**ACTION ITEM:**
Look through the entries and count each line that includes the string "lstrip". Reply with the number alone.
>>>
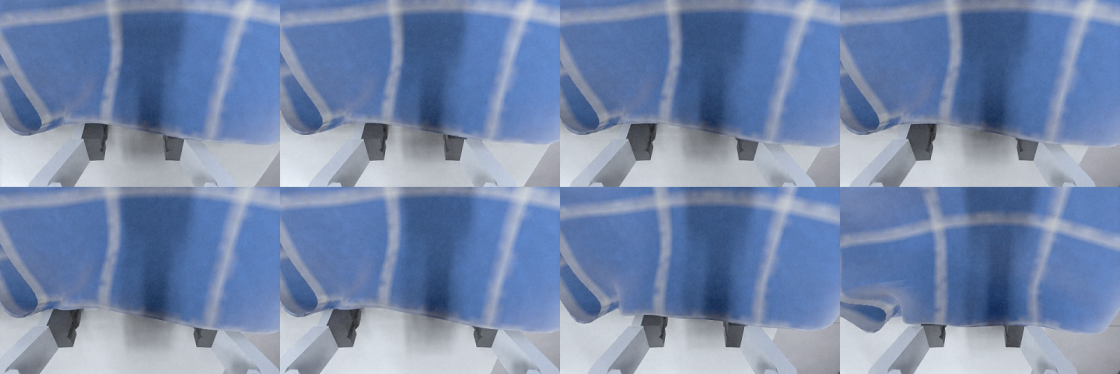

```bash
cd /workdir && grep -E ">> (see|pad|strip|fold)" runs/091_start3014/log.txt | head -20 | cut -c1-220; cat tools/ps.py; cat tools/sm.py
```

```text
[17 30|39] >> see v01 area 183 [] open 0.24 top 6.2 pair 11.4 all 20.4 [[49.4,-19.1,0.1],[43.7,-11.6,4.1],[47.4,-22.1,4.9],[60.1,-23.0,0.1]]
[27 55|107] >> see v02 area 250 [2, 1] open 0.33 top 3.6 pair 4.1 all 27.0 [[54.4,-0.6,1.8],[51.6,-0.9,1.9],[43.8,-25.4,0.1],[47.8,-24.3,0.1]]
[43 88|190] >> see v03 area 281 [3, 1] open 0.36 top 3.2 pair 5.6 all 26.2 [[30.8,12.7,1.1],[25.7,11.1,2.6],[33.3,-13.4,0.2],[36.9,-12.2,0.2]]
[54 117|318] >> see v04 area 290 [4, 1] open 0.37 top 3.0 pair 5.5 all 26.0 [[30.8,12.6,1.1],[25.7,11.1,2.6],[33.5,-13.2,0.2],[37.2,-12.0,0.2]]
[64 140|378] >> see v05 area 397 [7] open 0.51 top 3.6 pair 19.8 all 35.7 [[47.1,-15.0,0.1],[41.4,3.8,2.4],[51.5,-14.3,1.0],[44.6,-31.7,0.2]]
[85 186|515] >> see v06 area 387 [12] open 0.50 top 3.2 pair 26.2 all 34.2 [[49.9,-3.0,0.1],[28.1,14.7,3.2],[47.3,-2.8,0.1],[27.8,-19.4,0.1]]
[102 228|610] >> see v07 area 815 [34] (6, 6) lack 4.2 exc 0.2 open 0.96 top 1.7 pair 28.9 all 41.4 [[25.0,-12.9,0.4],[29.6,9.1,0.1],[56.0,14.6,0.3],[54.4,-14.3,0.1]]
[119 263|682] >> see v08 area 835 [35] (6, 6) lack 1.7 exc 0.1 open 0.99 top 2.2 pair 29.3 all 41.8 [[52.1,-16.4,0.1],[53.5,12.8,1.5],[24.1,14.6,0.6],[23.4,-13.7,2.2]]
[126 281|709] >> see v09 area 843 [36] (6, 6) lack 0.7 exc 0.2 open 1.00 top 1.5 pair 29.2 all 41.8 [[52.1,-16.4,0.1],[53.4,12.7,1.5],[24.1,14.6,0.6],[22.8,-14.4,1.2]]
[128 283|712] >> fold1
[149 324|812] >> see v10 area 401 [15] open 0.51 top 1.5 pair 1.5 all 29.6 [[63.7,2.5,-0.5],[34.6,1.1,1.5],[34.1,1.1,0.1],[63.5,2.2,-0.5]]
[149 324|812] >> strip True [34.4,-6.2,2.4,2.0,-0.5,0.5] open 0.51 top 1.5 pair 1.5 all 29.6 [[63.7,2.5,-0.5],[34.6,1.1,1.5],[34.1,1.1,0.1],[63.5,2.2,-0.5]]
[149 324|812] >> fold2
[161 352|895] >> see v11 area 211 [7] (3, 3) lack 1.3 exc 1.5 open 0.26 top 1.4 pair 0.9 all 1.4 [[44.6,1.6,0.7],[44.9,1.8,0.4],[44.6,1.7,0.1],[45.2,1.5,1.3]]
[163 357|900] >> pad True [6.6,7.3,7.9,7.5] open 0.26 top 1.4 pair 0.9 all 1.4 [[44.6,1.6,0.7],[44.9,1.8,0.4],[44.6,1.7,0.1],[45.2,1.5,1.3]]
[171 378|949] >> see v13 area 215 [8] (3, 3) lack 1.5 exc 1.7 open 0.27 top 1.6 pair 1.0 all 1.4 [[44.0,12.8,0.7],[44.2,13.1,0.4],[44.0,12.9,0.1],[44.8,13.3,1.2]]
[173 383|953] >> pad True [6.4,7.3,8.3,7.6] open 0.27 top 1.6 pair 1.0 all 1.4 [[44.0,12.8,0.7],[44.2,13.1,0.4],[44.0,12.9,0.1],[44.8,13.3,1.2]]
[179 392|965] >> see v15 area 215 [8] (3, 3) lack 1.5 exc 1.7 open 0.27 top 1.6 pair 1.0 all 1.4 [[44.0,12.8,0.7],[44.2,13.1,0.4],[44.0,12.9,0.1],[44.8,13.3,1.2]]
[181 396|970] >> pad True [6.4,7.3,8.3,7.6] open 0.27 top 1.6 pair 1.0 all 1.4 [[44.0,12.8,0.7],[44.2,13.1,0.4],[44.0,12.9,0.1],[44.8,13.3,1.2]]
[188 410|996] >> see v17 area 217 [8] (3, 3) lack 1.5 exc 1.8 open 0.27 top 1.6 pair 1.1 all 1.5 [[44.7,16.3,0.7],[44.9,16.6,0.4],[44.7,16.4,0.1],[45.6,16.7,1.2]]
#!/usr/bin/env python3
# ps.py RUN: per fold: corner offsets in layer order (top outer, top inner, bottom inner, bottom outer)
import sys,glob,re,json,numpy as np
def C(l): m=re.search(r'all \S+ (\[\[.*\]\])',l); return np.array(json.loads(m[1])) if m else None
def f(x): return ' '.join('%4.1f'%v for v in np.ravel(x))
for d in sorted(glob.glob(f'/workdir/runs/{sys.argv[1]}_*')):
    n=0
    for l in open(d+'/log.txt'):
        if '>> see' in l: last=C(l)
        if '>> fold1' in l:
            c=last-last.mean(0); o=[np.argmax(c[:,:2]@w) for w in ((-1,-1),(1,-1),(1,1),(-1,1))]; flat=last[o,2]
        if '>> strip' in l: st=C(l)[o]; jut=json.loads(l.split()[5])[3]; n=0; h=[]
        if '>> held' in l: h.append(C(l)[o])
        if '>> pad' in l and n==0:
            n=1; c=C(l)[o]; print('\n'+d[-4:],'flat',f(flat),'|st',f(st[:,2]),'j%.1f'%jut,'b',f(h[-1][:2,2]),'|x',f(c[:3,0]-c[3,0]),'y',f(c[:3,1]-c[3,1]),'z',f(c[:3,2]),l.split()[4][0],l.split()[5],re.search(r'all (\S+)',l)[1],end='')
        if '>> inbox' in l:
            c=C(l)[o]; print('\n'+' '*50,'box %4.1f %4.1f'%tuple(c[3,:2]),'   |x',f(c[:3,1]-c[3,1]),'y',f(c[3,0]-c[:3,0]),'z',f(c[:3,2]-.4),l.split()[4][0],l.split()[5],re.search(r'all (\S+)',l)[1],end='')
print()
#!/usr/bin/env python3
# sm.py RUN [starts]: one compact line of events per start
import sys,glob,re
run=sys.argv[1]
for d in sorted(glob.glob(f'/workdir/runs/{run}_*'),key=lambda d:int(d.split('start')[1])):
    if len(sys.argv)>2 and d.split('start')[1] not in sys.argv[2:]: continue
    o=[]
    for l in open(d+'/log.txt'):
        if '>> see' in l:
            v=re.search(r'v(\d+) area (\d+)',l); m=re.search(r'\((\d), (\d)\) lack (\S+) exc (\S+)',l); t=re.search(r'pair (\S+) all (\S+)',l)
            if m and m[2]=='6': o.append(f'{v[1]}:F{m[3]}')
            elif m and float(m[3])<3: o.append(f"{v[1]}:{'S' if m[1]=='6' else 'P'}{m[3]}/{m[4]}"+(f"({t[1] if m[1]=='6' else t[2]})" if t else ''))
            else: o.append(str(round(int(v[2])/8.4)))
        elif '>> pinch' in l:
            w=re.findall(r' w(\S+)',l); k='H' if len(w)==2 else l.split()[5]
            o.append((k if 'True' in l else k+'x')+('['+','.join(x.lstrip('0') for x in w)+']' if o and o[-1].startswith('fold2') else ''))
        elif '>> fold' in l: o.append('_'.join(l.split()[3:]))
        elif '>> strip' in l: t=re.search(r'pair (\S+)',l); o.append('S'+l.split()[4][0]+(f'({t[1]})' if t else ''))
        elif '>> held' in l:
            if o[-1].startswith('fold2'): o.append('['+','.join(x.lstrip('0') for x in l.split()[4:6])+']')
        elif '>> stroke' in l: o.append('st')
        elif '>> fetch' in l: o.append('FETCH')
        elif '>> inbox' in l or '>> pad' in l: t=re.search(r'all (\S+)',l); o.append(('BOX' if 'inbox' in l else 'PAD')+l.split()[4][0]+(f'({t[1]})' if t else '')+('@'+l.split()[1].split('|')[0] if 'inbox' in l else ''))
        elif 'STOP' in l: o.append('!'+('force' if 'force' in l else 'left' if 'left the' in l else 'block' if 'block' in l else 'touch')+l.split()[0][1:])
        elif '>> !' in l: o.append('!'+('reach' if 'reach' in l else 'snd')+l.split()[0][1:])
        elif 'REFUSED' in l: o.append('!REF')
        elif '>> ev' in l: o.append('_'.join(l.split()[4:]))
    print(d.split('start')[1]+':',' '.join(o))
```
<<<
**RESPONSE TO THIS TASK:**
2